As a parent, protecting your child is likely your first and deepest instinct, but shielding them from consequences that addiction causes makes it easier and more comfortable for them to continue in active addiction. Enabling behavior comes in many forms, including:
- Giving someone with SUD money or resources
- Refraining from expressing emotions about a person’s SUD
- Ignoring an SUD or its consequences
- Lying to others to protect someone with an SUD
- Blaming problems on others or yourself before the person with the SUD
- Putting your own needs aside to help someone with an SUD
- Making excuses for unacceptable behavior
Avoiding enabling behavior is even more complicated as a parent of an adolescent because you have to protect them to some extent. However, you can make firm rules clear. For instance, you can tell your teen that you will refuse to lie to cover for them. Clear house rules with preset consequences may also be effective in helping you avoid enabling. You must follow through with the consequences that you’ve set. Finally, insisting on addressing any substance use disorder with the appropriate treatment is important.
What is Codependency?
Enabling parents often fall into the common trap of codependency, which is an unhealthy emotional reliance on another person in a way that hurts one or both people. It’s common among mothers of addicted people, but fathers also routinely develop codependence.
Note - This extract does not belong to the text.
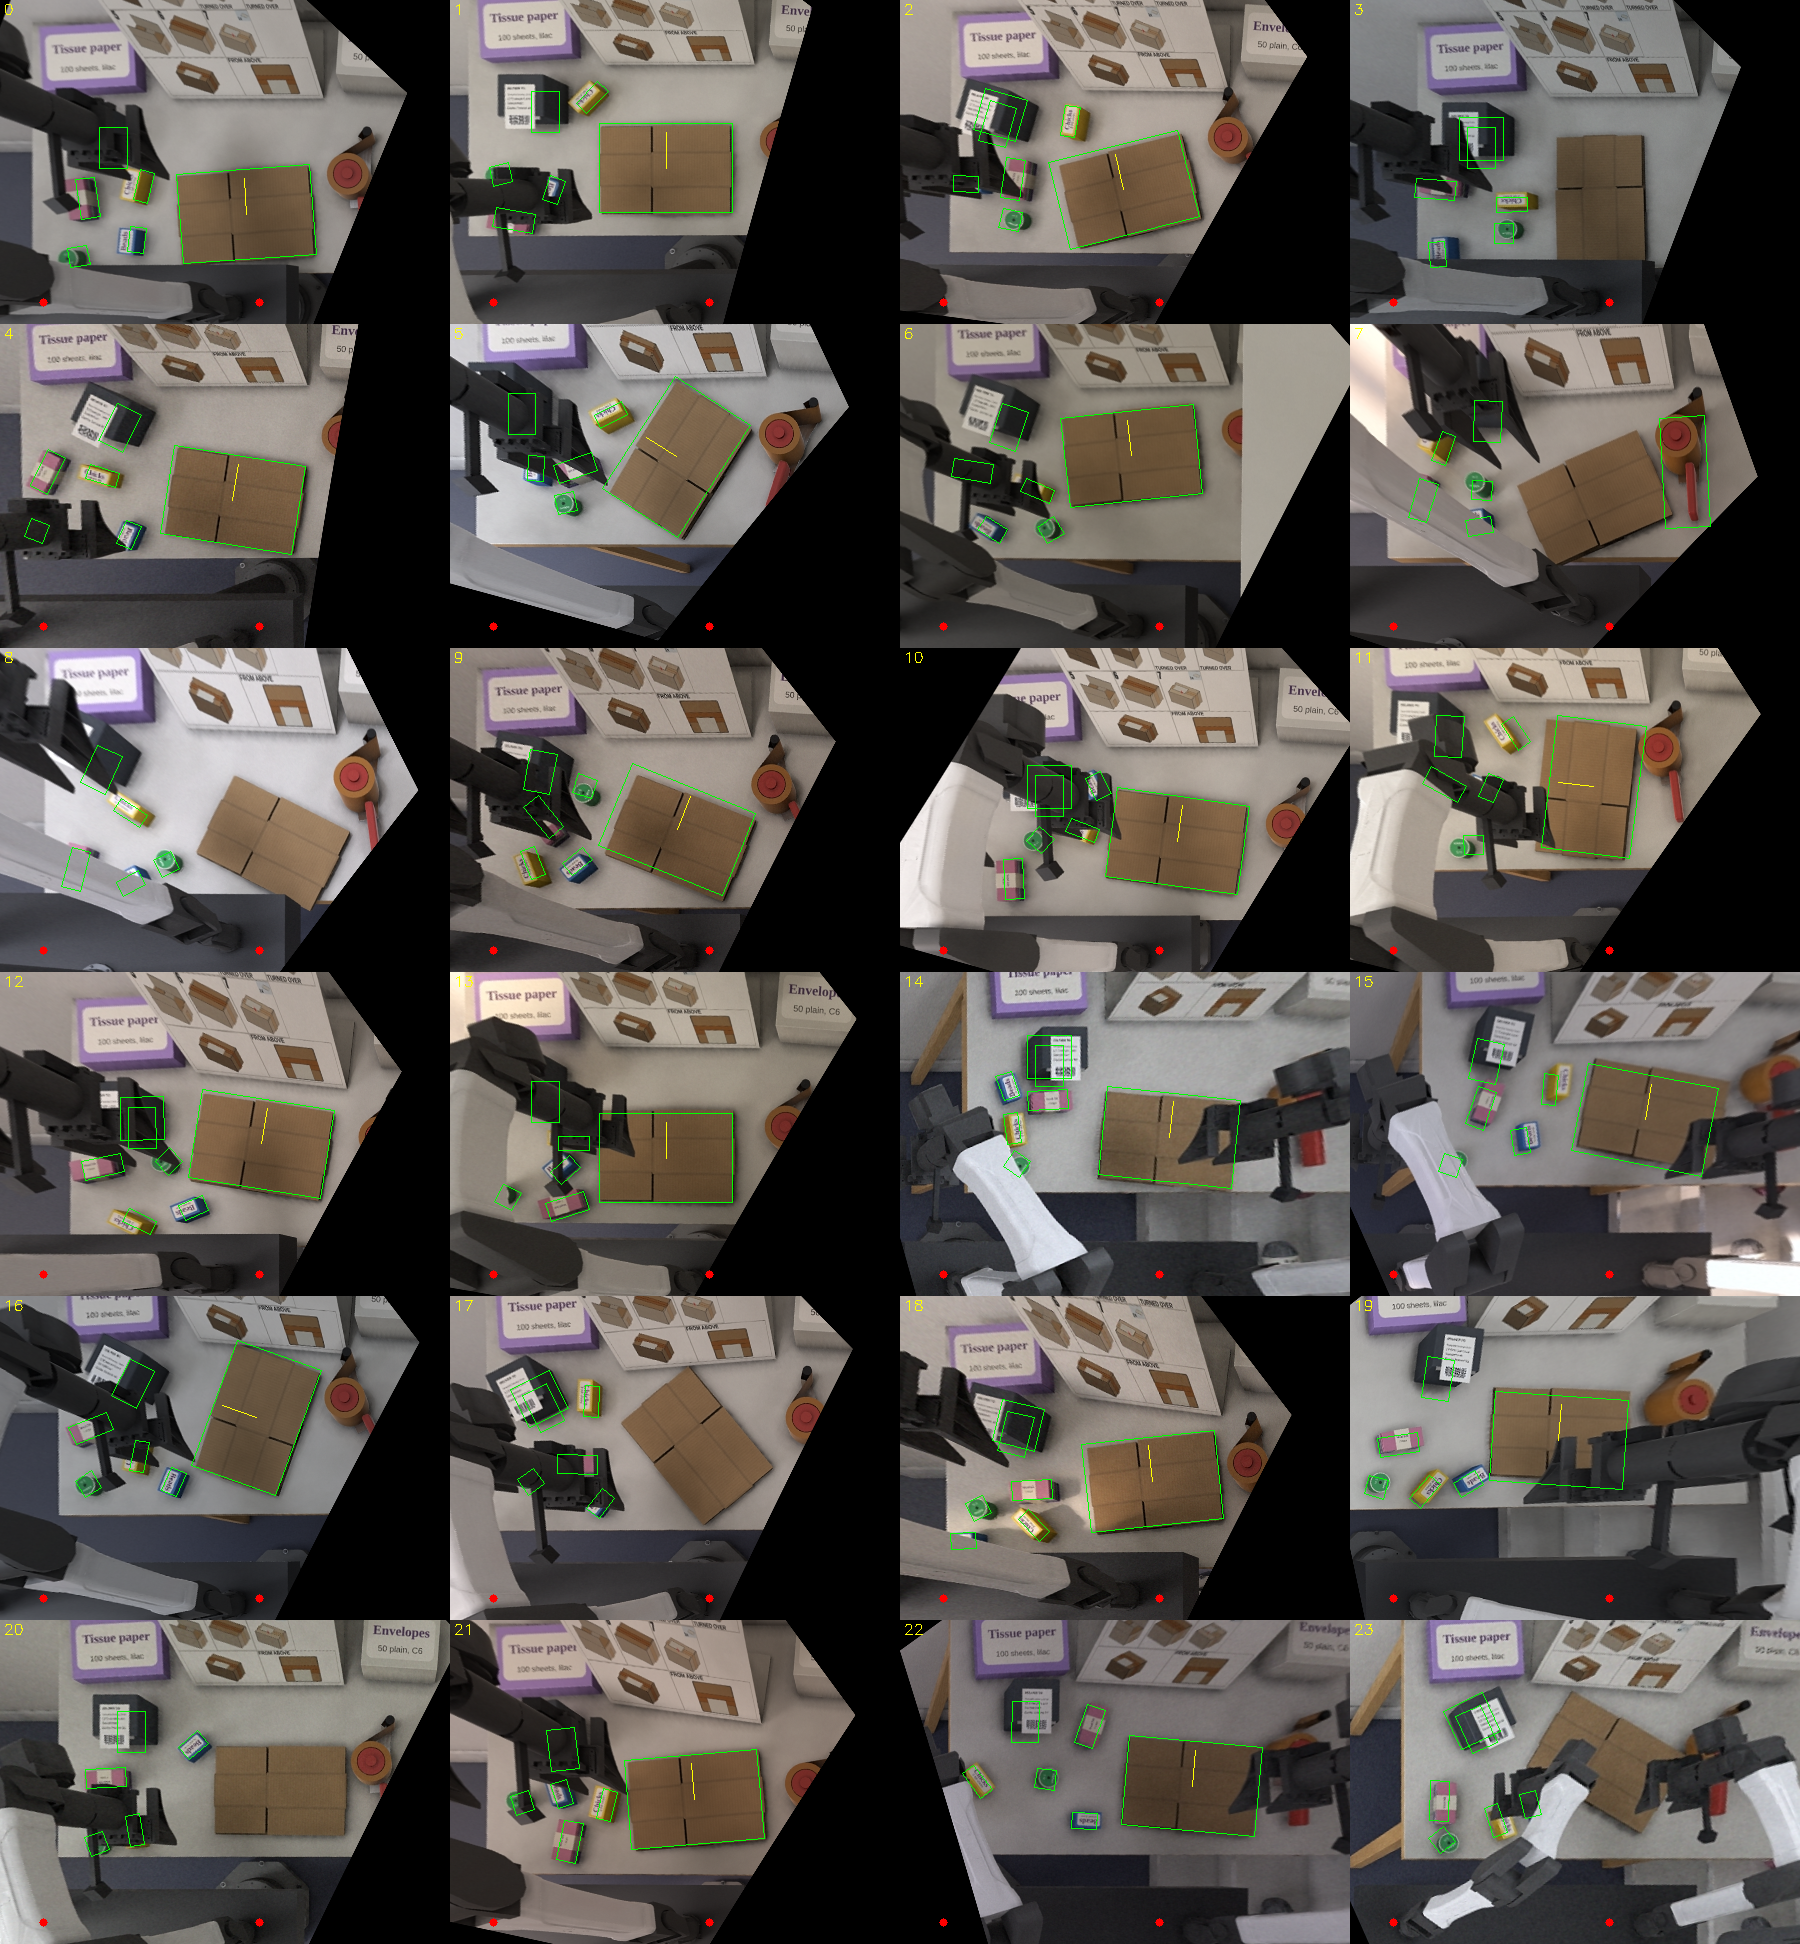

In some cases, codependent parents may be resistant to treatment options that would separate them from their addicted loved one, even if it’s the best thing for them.
Signs of codependency may include the enabling behaviors previously mentioned, along with some other signs. Codependent people may feel an exaggerated sense of responsibility for the addicted person, a need for approval, a sense of guilt associated with standing up for their own needs, and an intense fear of losing the relationship.
If you feel you might be codependent as a parent, it may be beneficial to seek counseling for yourself while helping your teen get treatment.
How Addiction Treatment Works
Treating a substance use disorder is complicated and involves several levels of care based on a person’s needs. Many teens require early intervention services, which is the lowest level of care in addiction treatment and falls under the outpatient category.
Early intervention often involves confronting substance misuse and education about drugs and alcohol. The goal of early intervention is to stop a person from continuing on a path that will likely lead to more severe substance use disorders.
However, if your teen already has a severe substance use disorder, they may still be treated with appropriate levels of care. If your teen is chemically dependent on a drug, or if they have high-level medical needs, they may start with medical detox, the highest level of care. Detox is an inpatient service that involves 24-7 medically managed services.
These services might include medication and other clinical services. As you progress, you may move on to an inpatient program with medical monitoring or clinical management. Inpatient treatment is for people that have high-level medical or psychological needs but have stable enough medical conditions to warrant a lower level of care.
As you progress to the point of living on your own, you may move onto outpatient care. Outpatient is split into two categories. Intensive outpatient treatment involves nine or more hours of treatment services each week. Outpatient treatment programs involve fewer than nine hours of treatment each week.